On a lightly floured surface, roll out pizza dough (link to dough recipe) until it is about 12 inches in diameter. Transfer the dough to a pizza peel covered with cornmeal. Spread 3/4 cup of the chipotle sauce over the pizza dough. Sprinkle black beans, corn, red bell pepper and queso fresco cheese evenly over the sauce.

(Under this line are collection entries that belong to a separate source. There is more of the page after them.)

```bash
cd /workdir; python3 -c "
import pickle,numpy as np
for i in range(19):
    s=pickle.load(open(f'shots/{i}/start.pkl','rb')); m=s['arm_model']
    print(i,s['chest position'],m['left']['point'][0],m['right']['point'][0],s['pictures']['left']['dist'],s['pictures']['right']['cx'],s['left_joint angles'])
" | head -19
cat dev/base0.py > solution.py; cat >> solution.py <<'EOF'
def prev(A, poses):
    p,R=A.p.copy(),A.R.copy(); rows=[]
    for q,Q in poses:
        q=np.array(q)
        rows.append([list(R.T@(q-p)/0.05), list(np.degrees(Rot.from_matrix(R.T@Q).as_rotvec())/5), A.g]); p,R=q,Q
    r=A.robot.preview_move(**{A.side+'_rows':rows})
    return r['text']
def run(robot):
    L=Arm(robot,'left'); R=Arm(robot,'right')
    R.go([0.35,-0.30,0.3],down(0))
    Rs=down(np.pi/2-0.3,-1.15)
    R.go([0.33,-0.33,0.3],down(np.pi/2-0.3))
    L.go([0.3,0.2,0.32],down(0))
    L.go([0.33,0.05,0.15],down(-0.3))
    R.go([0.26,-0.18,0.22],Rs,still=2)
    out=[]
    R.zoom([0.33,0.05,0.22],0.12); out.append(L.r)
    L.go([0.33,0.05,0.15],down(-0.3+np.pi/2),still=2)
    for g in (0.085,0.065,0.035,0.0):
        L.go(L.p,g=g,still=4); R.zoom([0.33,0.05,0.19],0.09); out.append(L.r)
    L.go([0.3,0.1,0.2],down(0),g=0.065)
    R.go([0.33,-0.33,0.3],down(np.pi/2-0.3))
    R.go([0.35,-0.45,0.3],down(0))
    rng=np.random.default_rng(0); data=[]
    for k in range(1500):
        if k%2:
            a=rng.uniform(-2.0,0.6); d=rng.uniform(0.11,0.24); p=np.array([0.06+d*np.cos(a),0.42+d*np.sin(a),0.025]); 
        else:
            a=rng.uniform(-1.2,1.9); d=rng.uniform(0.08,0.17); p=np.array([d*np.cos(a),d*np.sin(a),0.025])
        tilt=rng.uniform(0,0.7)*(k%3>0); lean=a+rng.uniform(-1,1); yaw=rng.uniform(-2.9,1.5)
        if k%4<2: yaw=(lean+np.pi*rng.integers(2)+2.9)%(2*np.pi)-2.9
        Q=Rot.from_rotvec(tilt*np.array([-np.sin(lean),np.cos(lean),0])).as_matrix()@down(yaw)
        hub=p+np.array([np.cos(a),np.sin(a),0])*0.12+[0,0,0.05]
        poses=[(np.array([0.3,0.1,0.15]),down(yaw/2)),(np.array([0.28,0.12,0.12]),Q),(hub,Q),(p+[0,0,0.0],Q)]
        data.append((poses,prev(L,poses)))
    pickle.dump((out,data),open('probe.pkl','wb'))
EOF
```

Slide the pizza onto the pizza stone and bake for 5 minutes. Sprinkle chicken over the pizza and bake until the cheese is melted and the crust is golden brown. Remove from the oven and let rest for 5 minutes before slicing. Garnish with cilantro. Serve. Drizzle with remaining chipotle sauce, if desired.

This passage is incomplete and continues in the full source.